O medo desliga o pensamento. Em condições de medo intenso, a amígdala ativa o locus coeruleus, que libera altos níveis de noradrenalina no córtex pré-frontal. Isto funciona para desativar a totalidade do córtex pré-frontal lateral. Em essência, o sistema relacionado ao medo, puxa o plugue em todos os nossos processos cognitivos de nível superior. O tempo para planejar não é o mesmo quando você acorda dentro de um prédio em chamas.
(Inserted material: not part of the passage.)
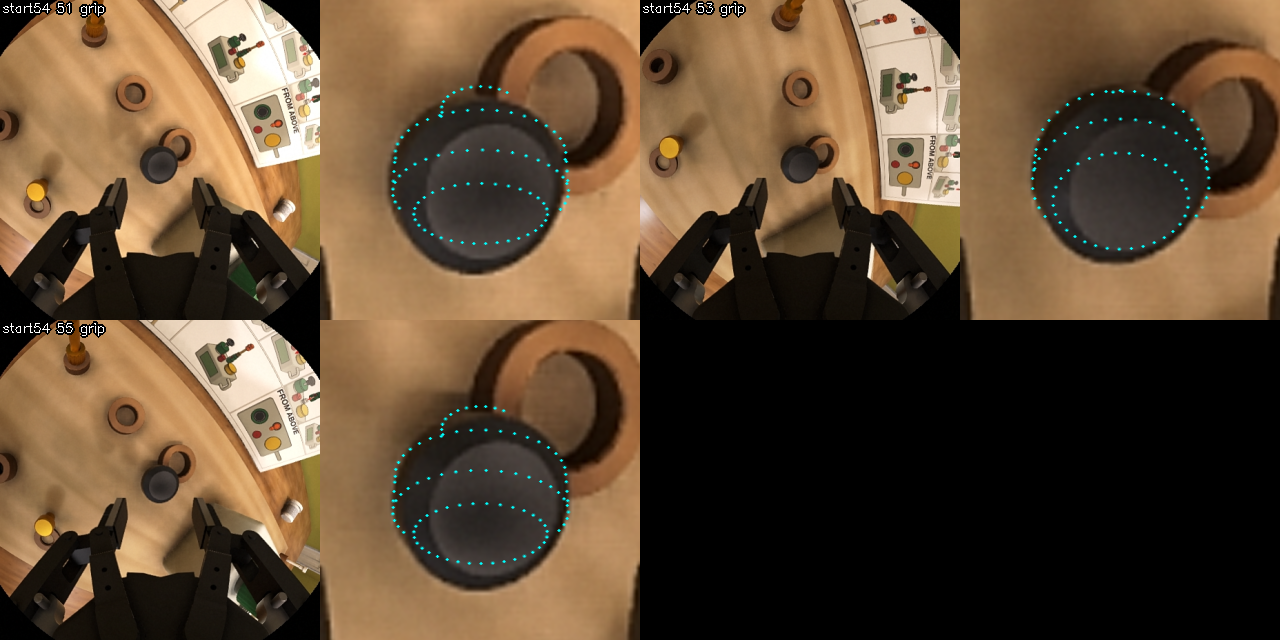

Infelizmente, a maioria de nós têm dificuldades em perceber que algo inegociável possa ocorrer. Essa falha pode resultar em consequências trágicas – especialmente quando se trata de uma atividade recreativa especial e que exige a auto suficiência em um ambiente potencialmente fatal.

Mas o que é isso ?

Mergulho em caverna. Um ambiente subaquático é inerentemente estressante; com a estranha sensação de ausência de peso, o frio da água, a constrição da roupa e outras partes, além da visão restrita, e a carga psicológica mais pesada.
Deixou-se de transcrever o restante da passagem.